I'm late to this topic, but I thought I'd weigh in anyway.
1. The provocatively named "man-spreading" is obviously the complete opposite of a hot button issue. It's an annoying social irritant with a moderate gender bent to it that generally manifests itself as one of the 5,000 ways people are unnecessarily rude on transit. It is not a boiling front on the gender war, despite how some of the gentlemen posting in this thread are treating it.
2. I'm a tall guy with long legs, so I will occasionally spread them farther than shoulder width if it prevents me crushing them into the seat ahead of me. Pressing my knees into a metal seat-back is extremely uncomfortable. That said, if someone is sitting beside me, I will crush those knees in there (usually by using something to cushion them if possible).

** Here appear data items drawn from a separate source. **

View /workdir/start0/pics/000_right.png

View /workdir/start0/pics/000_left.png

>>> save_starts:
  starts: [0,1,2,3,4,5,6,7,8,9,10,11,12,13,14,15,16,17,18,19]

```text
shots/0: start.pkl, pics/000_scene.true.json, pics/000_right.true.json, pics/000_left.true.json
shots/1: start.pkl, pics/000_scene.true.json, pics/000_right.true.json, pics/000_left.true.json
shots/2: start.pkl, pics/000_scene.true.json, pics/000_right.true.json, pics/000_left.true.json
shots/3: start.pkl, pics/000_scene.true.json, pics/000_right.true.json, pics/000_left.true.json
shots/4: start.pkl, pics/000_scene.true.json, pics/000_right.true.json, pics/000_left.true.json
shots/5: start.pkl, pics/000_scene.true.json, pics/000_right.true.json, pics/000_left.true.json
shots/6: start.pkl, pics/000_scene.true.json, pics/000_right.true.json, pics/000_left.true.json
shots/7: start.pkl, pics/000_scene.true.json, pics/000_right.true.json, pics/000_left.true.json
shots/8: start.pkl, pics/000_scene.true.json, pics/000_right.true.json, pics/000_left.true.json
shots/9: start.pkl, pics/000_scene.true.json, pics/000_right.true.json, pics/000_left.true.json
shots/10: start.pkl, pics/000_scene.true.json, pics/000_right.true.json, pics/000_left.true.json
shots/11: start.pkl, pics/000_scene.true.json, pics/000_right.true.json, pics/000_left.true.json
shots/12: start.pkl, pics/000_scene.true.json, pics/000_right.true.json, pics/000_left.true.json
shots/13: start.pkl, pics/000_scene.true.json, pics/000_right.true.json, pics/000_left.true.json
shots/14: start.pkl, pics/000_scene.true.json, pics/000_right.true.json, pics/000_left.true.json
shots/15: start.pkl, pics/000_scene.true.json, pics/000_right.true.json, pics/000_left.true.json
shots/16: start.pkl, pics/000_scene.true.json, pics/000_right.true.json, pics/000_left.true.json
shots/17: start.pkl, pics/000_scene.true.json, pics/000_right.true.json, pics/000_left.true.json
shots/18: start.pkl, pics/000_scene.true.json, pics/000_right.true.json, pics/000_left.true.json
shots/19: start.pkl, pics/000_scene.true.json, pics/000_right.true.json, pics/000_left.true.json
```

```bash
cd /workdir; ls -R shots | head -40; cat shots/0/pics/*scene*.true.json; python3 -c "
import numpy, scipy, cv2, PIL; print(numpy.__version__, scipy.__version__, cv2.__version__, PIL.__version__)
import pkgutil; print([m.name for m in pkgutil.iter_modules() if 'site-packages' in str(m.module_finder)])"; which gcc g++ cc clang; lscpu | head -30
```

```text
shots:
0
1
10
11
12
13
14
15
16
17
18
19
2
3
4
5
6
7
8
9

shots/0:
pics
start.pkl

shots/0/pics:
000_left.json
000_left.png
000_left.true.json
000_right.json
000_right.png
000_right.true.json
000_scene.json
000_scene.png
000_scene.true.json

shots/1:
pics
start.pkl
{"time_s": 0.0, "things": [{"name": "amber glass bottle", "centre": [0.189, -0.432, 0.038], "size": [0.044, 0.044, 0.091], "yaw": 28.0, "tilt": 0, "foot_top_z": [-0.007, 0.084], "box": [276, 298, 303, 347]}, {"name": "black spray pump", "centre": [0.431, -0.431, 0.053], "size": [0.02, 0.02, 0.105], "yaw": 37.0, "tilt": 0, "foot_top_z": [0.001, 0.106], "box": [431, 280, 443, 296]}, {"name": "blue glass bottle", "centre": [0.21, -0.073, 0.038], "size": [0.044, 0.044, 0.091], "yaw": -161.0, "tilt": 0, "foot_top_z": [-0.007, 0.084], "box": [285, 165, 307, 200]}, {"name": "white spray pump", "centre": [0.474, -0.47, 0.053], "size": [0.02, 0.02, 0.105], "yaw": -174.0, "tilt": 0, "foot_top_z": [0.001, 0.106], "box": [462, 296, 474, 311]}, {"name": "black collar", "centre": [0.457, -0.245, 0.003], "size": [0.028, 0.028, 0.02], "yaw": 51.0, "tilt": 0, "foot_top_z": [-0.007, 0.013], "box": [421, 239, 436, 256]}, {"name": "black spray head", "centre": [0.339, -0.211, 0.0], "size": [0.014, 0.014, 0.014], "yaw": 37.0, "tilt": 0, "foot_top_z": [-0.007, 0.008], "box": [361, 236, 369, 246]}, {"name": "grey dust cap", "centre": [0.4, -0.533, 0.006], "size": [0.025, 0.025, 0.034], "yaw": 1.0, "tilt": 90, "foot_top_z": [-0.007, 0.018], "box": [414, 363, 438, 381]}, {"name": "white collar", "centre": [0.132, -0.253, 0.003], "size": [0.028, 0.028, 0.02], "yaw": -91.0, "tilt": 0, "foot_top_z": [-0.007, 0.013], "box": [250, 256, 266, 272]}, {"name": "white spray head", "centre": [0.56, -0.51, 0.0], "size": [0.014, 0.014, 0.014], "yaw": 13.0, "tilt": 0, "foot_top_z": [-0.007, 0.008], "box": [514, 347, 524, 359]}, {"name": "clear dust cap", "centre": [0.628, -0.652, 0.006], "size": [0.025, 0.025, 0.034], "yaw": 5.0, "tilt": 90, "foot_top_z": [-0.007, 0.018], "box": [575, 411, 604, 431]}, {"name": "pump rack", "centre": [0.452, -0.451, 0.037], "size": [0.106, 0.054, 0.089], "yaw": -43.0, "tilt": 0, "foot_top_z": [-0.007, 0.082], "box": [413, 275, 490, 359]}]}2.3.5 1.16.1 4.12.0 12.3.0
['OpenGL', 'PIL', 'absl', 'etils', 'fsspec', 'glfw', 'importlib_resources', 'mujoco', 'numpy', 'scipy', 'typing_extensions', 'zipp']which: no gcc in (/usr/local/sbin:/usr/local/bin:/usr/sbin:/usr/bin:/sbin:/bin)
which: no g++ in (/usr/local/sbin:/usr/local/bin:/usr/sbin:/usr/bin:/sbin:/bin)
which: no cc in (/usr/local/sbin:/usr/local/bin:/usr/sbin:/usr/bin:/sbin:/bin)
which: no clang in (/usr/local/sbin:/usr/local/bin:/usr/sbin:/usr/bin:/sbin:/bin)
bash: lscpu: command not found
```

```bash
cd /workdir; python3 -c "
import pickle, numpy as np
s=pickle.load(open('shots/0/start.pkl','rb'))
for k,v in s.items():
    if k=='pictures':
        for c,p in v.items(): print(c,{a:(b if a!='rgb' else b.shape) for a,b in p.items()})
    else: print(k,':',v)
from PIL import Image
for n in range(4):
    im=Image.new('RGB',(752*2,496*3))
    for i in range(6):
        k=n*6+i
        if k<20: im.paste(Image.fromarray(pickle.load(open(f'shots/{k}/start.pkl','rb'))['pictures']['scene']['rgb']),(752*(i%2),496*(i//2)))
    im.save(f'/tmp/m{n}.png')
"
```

I'm fantastically anal-retentive about my personal space, so I both understand the complaints about "man-spreading" and rather fussily avoid having my own legs pressing into anyone.
3. As a male with an ordinarily sized set of genitalia, I can confirm that I can press my legs as tightly together as I can without "crushing" anything. It's not the most comfortable position in the world, but then neither is smooshing into some stranger because "mah balls just gots to be free". I will not discount the possibility that there exists a man with such extraordinarily large balls that he cannot comfortably bring his legs to shoulder width, but such a medical enormity is probably indication of a severe health problem that should be dealt with immediately.
4. As someone who rides transit every day, with very few exceptions guys are definitively the worse seat partners, to the extent that I frantically seek out a solo seat and often won't even get on the fucking train if one isn't available, choosing to wait for the next one. "Man-spreading" does occur, but usually it's lack of elbow/arm control that gets me. Yes, bus stranger, I LOVE that you've decided to read the paper and your fucking elbow is jutting into my chest so you can hold it nice and wide. Keep doing that. It's DELIGHTFUL.
5. Lest anyone think I'm just picking on guys, worst female passenger I've ever rode near was a lady who liked to take her shoes off and rub an extremely vile smelling cream on her feet for 30 minutes. I've gone to the far end of the train to avoid her.